Haunted by a near-perfect recollection of events stretching back to his infancy, including the innumerable lists of numbers, foreign words and nonsense syllables that he had been fed over the years by his audiences, Shereshevsky found he had difficulties in isolating essential details and making generalizations that could help him to understand, as opposed to just memorise, even the simplest of stories. As his career progressed, so did the clutter in his mind increase, and such became his frustration that he began to develop forgetting techniques, in an ironic reversal of earlier attempts to improve his already remarkable mnemonic powers. His experiments including writing things down in the hope that his mind would let go of them. Seeing that this would not work, he resorted to discarding and then burning the slips of paper on which he had jotted down the things that he wished to forget. But
the ‘magical act of burning’ he tried proved of no use to him.

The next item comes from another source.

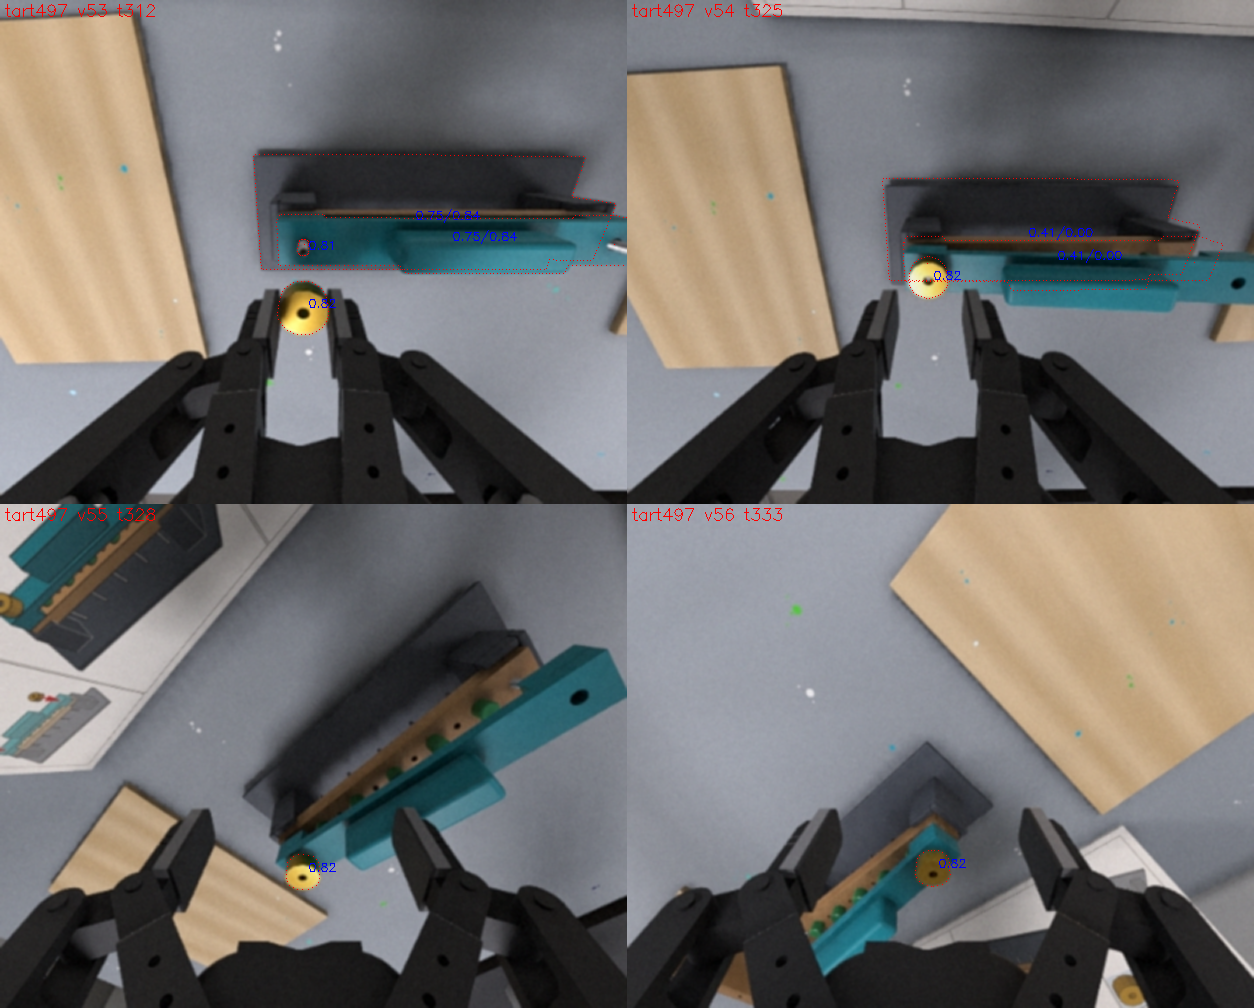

And after he had burned a piece of paper with some numbers he wanted to forget and discovered he could still see traces of the numbers on the charred embers, he was desperate. Not even fire could wipe out the traces he wanted to obliterate!'(2)Shereshevsky had something else in common with Funes. Throughout his study Luria insists that ‘S’ (as he calls him) had a very poor capacity to think logically, abstract, generalise, or understand figurative language – key ingredients for the high-level processing of information – and that, moreover, the more items he committed to memory, the more these faculties were impaired.
I know of no evidence that Borges knew specifically of Shereshevsky, although it seems most likely, given his profound life-long interest in the workings of memory, that he would have read about other mnemonists of his ilk.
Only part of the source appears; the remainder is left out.